Ma mère, que j'ai encore fort heureusement bien vivante auprès de moi, âgée de quatre-vingt-huit ans, faisait avec sa mère le plus parfait contraste. Elle n'a guère hérité d'elle qu'une fine pointe d'esprit gaulois. Elle fut, toute sa vie, la douceur, l'abnégation et la raison. C'est un esprit d'une perspicacité, d'une justesse et d'une clarté admirables. Je l'ai toujours consultée, je la consulte toujours ; elle ne s'est jamais trompée, elle a le tact parfait des gens et des choses. D'une taille moyenne, les yeux clairs, le teint frais, les cheveux abondants et ondulés, les traits réguliers et fins, je ne crois pas qu'elle ait jamais été ce qu'on appelle une jolie femme ; mais elle avait une grâce émue et des manières exquises. Sa personnalité, quoique affirmée, s'effaçait toujours. Elle a vécu dans le sacrifice. Elle fut garde-malade presque toute sa vie : son mari, très grièvement atteint, en pleine jeunesse, fut, durant ses dernières années, dans l'impossibilité de marcher ; elle lui prodigua, jour et nuit, les soins les plus assidus ; elle soigna son père, elle soigna sa mère, si souvent d'humeur quinteuse ; elle me soigna pendant mon adolescence longtemps maladive ; elle soigna mon beau-frère, s'étant retirée près du ménage de sa fille ; et elle soigna encore ma sœur Théodora, dont la santé a laissé longtemps à désirer. Quand mon père mourut, il la laissa avec une fortune très modeste et la charge de trois enfants ; elle prit en main la gestion de ses intérêts et les fit prospérer avec une remarquable capacité "d'homme d'affaires". Elle travaillait à l'entretien de son intérieur, faisait la cuisine, avait l'œil et la main à tout, souvent sans domestique, levée la première, couchée la dernière. Et cependant, sociable, accueillante, gaie et empressée pour tous ceux qui vivaient autour d'elle. Elle eut l'art de conduire l'éducation et la vie de ses trois enfants, chacun selon son caractère et ses aptitudes, sans jamais faire sentir son autorité qui ne s'exerçait que par le cœur...

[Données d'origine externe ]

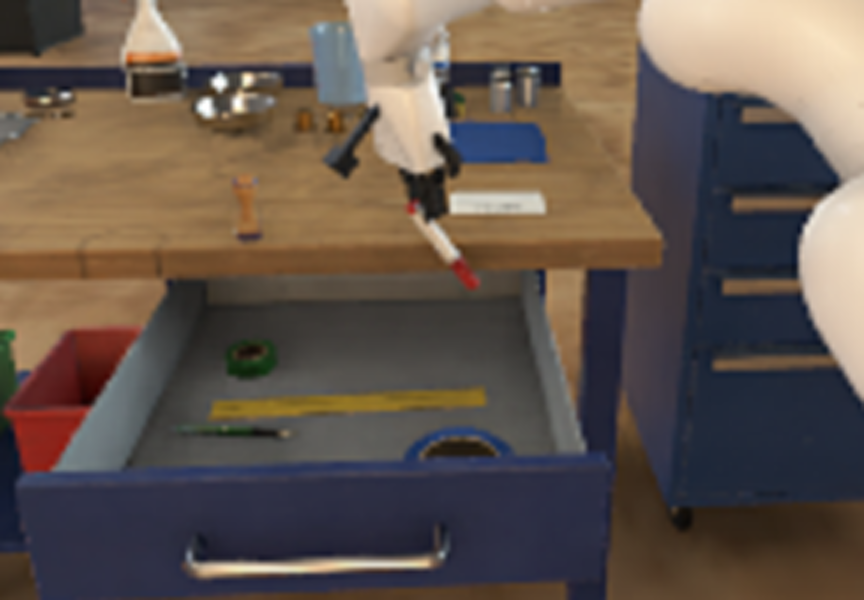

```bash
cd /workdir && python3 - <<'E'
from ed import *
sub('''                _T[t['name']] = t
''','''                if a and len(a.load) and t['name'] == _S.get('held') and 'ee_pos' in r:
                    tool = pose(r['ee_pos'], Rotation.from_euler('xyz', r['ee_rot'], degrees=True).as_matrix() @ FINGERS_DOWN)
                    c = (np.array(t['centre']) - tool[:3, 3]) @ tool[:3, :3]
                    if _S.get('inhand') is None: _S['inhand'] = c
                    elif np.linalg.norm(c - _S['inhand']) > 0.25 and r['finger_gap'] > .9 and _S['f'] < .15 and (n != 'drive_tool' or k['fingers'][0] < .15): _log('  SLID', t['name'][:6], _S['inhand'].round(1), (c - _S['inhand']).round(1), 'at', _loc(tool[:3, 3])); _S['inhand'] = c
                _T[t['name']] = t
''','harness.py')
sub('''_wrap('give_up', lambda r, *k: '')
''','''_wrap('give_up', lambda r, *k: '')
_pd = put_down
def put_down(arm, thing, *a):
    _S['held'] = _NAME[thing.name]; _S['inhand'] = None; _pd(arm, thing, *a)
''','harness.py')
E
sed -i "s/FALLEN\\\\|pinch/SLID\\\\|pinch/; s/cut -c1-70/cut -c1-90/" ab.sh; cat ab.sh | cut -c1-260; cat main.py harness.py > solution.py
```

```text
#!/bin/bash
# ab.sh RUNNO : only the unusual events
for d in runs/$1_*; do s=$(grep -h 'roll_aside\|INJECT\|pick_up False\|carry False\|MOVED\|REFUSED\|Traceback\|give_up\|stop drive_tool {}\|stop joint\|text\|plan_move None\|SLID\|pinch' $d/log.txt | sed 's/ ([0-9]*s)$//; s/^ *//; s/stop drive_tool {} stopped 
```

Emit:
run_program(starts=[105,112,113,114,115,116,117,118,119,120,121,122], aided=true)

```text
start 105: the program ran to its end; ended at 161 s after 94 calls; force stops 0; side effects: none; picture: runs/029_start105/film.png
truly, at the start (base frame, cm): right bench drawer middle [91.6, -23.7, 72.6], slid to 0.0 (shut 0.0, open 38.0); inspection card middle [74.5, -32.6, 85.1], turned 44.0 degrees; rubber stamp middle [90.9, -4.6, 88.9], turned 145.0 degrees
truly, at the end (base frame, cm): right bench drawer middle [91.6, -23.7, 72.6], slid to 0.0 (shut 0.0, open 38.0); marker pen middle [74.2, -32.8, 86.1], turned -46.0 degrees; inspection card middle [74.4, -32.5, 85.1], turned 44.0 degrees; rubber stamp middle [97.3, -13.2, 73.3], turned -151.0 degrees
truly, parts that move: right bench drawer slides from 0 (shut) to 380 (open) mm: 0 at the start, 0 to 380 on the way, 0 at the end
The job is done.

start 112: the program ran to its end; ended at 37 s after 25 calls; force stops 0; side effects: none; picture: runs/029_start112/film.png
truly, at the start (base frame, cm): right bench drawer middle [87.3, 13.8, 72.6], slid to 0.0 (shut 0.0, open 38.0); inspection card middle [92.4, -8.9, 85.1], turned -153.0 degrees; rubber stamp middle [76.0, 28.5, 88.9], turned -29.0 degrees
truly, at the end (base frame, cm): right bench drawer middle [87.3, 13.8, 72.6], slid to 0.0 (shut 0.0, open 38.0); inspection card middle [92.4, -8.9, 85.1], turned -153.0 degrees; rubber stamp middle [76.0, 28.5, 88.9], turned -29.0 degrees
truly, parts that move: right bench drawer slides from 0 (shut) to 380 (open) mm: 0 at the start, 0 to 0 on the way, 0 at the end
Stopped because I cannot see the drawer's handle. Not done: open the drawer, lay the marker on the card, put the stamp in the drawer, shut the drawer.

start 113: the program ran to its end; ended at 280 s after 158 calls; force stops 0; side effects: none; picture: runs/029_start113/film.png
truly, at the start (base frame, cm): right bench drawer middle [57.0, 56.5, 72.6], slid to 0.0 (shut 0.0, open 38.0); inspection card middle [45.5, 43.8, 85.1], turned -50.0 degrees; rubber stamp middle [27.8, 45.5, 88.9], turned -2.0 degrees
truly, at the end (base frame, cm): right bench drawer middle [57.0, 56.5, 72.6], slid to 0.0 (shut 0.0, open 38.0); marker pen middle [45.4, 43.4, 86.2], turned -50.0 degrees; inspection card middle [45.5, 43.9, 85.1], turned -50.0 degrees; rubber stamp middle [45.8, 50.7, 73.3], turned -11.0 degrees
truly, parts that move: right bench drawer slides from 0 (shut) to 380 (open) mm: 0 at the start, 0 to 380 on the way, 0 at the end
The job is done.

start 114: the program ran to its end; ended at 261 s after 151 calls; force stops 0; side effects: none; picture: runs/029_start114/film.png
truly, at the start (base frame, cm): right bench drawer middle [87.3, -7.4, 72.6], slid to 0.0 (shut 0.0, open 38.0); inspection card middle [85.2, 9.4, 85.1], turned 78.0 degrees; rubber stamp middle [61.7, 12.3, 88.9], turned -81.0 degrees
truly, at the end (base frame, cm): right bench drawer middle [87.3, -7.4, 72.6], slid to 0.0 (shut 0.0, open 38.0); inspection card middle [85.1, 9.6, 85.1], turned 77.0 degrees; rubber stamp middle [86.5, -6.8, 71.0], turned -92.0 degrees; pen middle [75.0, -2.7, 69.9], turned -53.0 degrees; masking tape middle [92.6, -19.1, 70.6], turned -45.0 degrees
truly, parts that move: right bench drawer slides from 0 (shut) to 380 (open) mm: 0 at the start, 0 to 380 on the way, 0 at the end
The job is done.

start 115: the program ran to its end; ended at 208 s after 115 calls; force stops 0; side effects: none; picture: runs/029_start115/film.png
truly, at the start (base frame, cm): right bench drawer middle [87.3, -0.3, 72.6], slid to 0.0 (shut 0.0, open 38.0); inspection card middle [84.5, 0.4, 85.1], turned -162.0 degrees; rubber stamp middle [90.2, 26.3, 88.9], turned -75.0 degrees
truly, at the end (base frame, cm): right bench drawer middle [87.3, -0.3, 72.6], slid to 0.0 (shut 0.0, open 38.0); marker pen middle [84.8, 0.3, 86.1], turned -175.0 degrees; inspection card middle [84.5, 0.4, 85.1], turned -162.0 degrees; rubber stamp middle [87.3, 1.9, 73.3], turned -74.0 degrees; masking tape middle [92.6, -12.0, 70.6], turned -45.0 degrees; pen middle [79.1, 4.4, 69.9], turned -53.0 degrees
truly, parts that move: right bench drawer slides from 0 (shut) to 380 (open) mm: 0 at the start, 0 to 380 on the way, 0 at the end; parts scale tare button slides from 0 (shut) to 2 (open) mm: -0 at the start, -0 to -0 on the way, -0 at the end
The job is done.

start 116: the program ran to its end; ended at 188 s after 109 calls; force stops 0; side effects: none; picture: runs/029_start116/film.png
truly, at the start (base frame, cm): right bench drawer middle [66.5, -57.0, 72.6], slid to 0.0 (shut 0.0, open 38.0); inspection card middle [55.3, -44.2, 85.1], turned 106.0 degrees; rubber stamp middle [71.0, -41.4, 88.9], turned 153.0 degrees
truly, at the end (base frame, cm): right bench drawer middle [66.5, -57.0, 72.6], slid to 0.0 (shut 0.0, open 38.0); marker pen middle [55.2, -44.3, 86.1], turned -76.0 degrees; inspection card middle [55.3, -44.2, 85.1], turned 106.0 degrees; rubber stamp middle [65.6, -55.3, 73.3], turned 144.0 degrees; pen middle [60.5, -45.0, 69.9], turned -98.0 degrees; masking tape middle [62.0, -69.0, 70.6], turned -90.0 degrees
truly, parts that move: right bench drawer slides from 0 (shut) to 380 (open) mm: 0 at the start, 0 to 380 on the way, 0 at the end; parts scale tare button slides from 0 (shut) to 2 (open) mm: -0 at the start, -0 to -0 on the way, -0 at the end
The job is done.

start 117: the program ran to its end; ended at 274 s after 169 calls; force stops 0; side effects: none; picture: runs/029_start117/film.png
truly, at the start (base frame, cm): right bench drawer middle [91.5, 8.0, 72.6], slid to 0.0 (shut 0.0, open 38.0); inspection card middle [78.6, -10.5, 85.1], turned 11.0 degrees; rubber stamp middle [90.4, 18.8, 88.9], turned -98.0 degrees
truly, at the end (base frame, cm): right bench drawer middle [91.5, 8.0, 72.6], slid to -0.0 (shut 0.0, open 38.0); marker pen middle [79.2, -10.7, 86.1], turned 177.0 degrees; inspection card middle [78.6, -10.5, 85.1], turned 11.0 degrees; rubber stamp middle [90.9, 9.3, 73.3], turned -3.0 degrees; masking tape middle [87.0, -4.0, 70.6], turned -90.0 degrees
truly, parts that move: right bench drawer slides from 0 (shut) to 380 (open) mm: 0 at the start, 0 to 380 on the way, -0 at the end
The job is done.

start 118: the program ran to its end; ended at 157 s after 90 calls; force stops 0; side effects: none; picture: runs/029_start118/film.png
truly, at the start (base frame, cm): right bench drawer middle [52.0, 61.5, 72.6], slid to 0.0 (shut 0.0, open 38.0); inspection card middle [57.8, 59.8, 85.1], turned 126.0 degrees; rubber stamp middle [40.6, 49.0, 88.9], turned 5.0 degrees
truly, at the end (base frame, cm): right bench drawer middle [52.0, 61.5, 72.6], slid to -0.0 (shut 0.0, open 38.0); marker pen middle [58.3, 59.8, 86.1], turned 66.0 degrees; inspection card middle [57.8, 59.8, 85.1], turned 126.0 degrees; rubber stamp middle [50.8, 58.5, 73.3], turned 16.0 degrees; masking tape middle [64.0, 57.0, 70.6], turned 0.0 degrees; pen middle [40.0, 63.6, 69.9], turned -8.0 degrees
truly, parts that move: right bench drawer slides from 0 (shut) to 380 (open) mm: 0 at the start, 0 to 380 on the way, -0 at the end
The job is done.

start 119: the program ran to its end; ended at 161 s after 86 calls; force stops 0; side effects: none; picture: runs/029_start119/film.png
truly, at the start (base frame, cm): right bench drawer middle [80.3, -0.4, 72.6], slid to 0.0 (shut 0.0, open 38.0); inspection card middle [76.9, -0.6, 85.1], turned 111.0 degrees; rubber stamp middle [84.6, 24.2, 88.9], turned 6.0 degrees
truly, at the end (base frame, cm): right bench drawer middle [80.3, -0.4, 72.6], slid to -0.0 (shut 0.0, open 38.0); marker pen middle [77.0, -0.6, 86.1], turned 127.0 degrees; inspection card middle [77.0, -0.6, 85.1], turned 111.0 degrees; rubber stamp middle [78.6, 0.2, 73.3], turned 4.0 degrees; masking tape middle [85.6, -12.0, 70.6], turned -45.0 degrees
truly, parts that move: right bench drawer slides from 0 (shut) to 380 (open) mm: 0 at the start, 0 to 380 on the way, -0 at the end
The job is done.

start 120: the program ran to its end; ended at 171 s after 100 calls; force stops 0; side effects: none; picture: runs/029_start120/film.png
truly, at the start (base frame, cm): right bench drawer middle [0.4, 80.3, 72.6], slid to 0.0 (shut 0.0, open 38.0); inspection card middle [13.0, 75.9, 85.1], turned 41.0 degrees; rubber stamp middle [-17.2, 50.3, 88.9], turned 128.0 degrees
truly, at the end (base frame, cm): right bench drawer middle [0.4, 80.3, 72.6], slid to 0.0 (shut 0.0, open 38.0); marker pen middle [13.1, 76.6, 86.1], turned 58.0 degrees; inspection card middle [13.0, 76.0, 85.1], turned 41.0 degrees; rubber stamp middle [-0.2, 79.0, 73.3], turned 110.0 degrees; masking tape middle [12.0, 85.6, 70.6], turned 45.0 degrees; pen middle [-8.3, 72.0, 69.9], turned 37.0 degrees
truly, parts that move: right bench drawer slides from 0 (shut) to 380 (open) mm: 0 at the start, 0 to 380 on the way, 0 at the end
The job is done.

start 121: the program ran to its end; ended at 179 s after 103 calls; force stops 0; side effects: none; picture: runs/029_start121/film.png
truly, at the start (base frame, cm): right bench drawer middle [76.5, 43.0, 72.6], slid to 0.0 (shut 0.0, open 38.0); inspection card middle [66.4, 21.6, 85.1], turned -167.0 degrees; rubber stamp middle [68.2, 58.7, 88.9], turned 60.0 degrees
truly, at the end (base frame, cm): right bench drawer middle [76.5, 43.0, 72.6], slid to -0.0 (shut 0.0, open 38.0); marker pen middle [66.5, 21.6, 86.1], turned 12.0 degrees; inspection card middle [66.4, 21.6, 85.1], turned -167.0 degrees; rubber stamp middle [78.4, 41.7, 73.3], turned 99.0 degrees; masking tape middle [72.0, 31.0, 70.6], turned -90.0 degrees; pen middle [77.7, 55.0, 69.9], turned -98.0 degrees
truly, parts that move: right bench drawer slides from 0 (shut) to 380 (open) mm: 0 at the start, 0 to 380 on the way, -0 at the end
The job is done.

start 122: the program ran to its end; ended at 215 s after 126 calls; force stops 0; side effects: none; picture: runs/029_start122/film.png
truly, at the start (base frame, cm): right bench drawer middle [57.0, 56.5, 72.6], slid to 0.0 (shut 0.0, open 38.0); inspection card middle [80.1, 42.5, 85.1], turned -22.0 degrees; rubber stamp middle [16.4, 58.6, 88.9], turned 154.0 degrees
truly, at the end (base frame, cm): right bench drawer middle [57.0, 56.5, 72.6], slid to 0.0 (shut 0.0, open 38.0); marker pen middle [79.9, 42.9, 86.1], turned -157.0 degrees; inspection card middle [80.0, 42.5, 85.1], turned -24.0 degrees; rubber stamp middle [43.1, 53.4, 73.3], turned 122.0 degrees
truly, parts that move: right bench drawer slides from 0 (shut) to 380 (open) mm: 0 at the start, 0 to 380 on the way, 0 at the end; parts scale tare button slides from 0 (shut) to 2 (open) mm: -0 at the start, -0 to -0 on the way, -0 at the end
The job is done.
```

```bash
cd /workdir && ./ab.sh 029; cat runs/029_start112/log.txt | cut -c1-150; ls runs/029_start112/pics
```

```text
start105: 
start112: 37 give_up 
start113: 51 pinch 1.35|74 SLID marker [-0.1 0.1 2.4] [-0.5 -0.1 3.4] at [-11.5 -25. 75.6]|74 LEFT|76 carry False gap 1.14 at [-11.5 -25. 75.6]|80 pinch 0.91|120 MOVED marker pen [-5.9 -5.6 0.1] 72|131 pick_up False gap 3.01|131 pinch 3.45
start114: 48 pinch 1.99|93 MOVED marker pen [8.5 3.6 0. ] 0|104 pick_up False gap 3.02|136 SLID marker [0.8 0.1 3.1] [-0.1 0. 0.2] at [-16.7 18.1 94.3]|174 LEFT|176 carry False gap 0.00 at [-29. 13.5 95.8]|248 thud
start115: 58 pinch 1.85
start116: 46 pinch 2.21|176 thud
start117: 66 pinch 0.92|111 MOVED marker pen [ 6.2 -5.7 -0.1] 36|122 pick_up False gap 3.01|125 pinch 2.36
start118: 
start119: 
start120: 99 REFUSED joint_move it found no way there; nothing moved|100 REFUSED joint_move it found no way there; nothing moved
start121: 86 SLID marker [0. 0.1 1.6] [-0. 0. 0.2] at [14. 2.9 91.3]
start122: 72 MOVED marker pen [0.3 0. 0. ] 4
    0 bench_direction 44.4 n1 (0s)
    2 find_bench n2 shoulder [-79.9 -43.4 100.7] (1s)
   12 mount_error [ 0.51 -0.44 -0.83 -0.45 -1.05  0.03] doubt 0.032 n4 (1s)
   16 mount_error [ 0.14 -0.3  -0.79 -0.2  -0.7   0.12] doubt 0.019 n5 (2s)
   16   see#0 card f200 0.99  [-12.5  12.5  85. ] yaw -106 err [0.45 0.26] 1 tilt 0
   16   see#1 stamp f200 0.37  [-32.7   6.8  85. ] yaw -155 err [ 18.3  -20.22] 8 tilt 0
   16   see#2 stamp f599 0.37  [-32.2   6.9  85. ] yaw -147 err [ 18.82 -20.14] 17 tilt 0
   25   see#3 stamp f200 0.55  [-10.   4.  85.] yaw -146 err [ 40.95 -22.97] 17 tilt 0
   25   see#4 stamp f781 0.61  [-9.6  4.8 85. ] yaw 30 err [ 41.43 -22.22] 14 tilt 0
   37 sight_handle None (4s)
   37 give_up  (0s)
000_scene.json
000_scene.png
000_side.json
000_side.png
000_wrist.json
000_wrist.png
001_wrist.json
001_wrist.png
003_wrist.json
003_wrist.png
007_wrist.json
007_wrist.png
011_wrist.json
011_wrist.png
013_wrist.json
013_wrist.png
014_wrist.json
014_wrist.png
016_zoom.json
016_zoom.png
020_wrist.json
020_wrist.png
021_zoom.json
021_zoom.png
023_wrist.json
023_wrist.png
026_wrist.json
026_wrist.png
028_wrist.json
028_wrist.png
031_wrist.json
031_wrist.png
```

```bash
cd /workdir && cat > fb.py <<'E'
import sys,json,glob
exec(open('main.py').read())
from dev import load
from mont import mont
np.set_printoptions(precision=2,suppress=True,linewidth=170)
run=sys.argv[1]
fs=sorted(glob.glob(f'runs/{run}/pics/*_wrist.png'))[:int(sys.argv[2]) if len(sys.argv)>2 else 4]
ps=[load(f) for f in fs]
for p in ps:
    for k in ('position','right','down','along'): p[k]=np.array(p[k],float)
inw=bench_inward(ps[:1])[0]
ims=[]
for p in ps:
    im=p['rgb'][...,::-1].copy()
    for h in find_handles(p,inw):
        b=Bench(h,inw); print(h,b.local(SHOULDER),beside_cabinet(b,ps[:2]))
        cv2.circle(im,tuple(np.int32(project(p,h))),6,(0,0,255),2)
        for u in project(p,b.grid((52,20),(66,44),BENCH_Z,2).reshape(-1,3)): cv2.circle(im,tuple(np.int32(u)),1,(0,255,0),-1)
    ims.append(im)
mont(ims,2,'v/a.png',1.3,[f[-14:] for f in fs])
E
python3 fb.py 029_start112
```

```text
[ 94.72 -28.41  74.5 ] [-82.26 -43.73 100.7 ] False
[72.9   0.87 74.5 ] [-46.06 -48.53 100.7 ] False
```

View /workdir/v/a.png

Pendant une très grande partie de ma vie, je me suis tenu au foyer de ma mère. Elle s'appuyait un peu sur moi et je me suis toujours appuyé sur elle. Mes amis disent que je lui ressemble, mais il s'en faut qu'elle m'ait transmis tout ce qu'elle a de bon.

Les souvenirs de mon existence, si variés qu'ils soient, devraient, pour être complets, rappeler à chaque page quelque chose de l'influence de ma mère. Malheureusement, j'ai trop souvent manqué à ses conseils et à ses exemples. Rien ne me fait au monde plus de joie que le sourire accueillant de ma mère ; rien ne me fait plus de peine que sa peine ; et je crois que je n'ai jamais éprouvé d'émotion plus douce que celle de recevoir une lettre où je reconnais, sur l'enveloppe, l'écriture de ma chère maman. On dit que les fils élevés par leur mère gardent une sorte d'attendrissement à l'égard des femmes. Il y a du vrai. Mais quelle est la femme qui vous fait retrouver votre mère ?

 

 

© Gabriel Hanotaux (1853-1944), in Mon temps, 1940,  (Plon, éditeur)

 

[Extrait emprunté à M. Reynier & G. Bouquet, Lectures et Travaux pour le second cycle, Sudel, Paris, 1943]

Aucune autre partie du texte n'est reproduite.